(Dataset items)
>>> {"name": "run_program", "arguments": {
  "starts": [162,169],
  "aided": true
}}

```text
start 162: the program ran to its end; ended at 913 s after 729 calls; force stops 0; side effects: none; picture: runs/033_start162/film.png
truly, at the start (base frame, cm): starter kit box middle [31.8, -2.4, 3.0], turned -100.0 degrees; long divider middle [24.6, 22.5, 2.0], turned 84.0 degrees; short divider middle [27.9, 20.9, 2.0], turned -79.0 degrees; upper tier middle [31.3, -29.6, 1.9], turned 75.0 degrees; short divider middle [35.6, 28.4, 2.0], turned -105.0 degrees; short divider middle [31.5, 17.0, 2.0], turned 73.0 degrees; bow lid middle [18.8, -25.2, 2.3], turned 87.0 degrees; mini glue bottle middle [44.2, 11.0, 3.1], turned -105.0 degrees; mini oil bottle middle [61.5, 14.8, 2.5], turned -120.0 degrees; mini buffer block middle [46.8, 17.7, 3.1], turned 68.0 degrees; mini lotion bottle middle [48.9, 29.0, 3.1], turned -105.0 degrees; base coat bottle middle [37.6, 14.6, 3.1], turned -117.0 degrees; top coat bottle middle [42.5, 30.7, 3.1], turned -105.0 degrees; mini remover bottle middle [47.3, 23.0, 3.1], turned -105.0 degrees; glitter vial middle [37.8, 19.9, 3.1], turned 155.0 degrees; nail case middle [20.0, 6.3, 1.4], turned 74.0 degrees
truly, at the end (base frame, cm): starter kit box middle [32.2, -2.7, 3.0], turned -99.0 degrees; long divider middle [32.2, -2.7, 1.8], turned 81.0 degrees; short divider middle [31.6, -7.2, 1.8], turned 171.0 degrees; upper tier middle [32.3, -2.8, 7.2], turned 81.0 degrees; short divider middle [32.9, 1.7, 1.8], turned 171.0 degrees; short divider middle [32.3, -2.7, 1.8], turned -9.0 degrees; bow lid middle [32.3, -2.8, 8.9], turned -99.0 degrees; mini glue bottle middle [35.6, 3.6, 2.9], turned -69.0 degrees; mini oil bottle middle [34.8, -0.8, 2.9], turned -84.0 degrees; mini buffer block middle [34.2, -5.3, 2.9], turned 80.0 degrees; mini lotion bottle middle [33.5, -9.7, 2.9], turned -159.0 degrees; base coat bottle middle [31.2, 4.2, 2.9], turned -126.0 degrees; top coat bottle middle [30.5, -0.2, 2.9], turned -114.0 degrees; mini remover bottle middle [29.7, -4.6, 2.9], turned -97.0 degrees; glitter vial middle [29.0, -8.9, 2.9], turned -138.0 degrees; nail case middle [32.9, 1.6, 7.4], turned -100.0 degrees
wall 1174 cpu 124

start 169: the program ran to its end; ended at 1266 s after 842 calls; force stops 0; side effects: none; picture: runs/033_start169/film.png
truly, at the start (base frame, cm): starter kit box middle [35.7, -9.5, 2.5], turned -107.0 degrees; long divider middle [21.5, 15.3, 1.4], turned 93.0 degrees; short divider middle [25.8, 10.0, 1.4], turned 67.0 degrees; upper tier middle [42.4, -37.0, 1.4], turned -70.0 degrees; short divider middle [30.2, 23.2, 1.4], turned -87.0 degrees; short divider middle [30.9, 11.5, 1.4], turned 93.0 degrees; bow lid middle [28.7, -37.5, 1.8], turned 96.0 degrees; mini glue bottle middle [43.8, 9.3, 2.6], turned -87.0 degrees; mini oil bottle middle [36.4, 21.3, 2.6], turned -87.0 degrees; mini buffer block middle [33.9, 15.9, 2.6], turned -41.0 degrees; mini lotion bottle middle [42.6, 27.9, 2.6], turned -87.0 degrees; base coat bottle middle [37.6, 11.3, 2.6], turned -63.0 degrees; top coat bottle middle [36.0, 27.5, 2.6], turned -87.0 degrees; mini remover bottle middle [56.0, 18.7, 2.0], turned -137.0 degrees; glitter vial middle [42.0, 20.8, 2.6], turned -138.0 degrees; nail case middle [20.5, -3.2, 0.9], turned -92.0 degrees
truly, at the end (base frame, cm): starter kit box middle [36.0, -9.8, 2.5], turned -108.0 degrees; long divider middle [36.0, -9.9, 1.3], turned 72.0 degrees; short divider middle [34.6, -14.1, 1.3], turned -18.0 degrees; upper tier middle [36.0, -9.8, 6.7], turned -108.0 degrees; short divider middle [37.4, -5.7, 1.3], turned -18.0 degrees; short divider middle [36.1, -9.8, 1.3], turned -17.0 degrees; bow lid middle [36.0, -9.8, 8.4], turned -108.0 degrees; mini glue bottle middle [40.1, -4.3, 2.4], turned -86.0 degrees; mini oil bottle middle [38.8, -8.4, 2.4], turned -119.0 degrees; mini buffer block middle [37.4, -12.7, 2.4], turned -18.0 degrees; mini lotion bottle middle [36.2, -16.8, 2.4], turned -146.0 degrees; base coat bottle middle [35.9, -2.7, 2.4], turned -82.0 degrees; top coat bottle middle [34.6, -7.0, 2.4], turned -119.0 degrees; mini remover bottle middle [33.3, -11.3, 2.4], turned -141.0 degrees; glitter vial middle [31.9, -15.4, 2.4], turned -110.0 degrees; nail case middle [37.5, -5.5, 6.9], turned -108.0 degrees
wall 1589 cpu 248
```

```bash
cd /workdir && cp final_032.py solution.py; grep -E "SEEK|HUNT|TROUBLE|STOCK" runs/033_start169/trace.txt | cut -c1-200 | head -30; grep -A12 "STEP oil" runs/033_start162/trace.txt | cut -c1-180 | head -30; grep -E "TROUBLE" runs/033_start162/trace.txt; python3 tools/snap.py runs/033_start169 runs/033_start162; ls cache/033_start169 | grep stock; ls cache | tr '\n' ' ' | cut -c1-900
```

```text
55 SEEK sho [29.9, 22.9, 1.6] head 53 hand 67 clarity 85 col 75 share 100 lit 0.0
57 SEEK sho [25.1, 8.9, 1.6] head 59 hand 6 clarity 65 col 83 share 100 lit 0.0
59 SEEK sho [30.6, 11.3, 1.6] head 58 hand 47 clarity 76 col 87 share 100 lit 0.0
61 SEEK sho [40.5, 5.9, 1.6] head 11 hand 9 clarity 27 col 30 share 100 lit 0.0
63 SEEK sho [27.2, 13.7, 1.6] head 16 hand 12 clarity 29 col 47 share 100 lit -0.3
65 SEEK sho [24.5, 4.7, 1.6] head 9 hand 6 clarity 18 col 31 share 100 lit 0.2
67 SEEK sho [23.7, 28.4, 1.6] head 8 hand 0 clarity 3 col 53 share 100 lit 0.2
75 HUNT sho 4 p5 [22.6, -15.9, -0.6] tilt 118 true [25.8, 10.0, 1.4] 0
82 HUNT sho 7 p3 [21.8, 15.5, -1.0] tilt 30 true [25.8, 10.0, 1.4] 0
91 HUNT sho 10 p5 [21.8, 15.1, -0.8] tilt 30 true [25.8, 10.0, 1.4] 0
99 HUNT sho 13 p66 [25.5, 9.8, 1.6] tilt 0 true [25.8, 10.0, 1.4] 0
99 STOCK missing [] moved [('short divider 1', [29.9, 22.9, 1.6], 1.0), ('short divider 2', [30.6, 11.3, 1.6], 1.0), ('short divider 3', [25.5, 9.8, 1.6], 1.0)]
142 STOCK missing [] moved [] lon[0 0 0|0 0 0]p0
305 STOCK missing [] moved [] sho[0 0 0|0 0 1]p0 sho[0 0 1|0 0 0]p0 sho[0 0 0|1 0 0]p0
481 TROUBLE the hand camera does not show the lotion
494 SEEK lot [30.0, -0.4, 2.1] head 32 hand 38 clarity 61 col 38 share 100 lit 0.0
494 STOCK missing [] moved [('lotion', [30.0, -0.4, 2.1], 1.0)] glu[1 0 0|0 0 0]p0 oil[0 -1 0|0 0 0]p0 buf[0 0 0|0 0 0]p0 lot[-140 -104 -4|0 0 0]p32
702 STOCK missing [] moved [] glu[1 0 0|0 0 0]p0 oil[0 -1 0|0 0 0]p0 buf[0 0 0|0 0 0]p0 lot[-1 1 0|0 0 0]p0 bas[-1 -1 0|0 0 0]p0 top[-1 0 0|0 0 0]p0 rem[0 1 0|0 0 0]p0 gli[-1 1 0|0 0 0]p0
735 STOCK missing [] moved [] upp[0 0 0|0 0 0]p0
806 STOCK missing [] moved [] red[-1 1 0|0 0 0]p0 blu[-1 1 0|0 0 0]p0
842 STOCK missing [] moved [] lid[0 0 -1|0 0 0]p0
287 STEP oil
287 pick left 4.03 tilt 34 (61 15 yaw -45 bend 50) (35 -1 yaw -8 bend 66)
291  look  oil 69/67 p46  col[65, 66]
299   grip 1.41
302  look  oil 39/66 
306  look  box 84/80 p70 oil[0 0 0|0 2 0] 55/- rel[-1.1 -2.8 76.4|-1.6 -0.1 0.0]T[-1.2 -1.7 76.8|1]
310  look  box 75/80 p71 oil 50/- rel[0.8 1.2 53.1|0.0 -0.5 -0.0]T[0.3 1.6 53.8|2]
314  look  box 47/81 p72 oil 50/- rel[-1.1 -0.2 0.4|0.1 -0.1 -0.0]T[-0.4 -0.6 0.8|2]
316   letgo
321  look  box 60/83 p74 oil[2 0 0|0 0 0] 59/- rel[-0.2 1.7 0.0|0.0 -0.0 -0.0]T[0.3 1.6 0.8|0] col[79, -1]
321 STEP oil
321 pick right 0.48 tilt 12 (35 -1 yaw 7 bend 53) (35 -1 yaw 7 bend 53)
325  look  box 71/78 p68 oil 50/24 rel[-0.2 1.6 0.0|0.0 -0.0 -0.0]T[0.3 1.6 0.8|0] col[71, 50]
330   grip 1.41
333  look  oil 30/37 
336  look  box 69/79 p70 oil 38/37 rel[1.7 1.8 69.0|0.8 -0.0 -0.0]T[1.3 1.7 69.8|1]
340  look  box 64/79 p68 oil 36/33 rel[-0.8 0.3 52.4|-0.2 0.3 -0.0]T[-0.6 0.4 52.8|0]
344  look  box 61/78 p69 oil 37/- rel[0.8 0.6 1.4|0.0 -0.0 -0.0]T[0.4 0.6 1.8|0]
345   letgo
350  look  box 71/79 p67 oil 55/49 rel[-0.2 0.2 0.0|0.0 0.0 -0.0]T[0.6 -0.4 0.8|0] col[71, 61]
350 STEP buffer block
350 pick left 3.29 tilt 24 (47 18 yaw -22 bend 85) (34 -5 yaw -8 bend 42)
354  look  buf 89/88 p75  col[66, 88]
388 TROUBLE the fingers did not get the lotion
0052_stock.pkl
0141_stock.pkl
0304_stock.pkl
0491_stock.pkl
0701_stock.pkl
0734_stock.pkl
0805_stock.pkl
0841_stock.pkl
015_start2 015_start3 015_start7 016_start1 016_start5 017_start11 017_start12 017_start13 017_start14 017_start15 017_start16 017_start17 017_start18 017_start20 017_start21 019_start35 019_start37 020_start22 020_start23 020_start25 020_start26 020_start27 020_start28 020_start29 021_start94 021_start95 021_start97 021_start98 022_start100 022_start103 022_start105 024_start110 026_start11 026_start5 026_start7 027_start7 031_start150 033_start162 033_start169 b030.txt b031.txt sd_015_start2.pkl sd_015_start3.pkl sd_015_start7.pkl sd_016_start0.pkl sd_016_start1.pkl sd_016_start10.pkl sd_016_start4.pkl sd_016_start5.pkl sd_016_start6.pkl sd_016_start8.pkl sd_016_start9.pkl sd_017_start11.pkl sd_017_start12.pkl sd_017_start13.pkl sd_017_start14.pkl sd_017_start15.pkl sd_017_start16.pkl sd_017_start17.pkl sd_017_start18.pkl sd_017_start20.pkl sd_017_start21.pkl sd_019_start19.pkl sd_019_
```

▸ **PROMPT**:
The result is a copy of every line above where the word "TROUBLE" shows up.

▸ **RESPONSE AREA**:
cd /workdir && cp final_032.py solution.py; grep -E "SEEK|HUNT|TROUBLE|STOCK" runs/033_start169/trace.txt | cut -c1-200 | head -30; grep -A12 "STEP oil" runs/033_start162/trace.txt | cut -c1-180 | head -30; grep -E "TROUBLE" runs/033_start162/trace.txt; python3 tools/snap.py runs/033_start169 runs/033_start162; ls cache/033_start169 | grep stock; ls cache | tr '\n' ' ' | cut -c1-900
481 TROUBLE the hand camera does not show the lotion
388 TROUBLE the fingers did not get the lotion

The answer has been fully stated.